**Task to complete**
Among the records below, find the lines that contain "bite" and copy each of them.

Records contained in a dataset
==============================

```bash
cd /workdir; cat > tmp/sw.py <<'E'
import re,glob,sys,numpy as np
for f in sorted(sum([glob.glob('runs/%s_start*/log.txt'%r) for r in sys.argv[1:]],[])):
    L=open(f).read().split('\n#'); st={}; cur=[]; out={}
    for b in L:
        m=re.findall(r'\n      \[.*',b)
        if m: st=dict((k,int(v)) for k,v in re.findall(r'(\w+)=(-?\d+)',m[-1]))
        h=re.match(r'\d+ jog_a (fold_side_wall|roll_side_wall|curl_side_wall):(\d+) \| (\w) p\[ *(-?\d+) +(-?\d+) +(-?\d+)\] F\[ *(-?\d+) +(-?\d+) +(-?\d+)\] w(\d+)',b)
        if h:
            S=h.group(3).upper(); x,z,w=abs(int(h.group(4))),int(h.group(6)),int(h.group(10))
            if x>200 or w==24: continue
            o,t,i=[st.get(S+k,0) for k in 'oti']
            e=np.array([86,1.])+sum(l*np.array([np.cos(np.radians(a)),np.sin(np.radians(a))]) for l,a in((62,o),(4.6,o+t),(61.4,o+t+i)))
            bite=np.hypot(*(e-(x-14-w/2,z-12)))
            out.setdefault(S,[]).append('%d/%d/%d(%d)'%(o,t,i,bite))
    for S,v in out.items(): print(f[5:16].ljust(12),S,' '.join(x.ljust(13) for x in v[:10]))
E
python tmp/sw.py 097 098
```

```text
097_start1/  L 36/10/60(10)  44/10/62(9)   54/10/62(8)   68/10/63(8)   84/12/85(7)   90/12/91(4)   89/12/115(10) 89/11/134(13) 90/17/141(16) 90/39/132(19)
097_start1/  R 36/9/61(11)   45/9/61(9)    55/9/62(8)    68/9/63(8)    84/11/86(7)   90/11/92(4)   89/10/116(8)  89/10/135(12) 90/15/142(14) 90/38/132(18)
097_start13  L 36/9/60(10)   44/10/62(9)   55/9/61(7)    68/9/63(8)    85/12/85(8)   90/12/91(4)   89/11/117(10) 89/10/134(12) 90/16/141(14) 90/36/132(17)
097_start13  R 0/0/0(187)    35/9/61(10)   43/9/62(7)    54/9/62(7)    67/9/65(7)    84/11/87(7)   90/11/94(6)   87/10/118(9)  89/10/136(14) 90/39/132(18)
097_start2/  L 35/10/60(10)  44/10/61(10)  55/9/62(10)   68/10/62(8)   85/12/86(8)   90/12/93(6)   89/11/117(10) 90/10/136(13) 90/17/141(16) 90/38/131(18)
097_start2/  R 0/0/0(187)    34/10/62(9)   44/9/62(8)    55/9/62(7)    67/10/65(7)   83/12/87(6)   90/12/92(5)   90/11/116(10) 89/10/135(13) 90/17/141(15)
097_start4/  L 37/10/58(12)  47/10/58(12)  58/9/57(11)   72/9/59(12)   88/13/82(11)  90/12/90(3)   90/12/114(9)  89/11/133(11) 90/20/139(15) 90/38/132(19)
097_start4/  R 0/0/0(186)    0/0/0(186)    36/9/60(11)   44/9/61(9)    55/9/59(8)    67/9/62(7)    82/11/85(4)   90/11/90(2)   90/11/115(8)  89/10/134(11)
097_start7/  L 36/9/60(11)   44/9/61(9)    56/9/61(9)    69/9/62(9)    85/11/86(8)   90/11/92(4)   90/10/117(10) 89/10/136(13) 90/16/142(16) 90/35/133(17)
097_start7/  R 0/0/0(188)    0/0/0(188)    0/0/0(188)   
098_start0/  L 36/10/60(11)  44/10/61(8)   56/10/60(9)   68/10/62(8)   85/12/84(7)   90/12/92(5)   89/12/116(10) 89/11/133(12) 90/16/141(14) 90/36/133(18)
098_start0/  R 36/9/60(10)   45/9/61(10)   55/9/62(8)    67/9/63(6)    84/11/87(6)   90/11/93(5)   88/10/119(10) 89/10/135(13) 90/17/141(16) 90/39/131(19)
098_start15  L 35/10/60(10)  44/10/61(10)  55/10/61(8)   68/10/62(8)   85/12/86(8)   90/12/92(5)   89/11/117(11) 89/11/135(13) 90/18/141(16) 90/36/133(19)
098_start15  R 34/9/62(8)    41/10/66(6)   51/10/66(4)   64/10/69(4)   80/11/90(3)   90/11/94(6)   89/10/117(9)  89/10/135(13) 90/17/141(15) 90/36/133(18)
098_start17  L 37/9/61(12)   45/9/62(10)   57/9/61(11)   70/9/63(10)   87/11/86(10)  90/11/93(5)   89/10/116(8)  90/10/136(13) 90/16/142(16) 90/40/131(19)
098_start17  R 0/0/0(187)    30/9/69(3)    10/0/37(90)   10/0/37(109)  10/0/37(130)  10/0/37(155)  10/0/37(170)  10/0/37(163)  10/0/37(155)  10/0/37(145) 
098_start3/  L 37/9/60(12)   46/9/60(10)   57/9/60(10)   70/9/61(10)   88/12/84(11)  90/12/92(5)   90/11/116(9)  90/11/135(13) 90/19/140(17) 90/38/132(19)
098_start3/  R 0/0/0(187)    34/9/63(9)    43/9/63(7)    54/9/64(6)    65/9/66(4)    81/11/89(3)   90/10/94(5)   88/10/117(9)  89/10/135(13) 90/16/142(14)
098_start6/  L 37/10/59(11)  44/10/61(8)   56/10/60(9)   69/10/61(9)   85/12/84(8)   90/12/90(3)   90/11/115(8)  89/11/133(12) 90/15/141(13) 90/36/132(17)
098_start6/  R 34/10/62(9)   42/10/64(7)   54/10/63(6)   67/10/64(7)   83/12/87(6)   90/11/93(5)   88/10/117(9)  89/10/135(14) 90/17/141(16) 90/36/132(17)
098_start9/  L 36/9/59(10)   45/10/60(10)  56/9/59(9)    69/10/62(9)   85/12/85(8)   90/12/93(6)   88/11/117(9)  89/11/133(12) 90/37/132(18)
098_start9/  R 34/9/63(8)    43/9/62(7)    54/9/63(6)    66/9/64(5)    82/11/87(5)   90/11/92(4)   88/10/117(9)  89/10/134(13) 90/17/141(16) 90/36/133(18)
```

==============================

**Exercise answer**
            bite=np.hypot(*(e-(x-14-w/2,z-12)))
            out.setdefault(S,[]).append('%d/%d/%d(%d)'%(o,t,i,bite))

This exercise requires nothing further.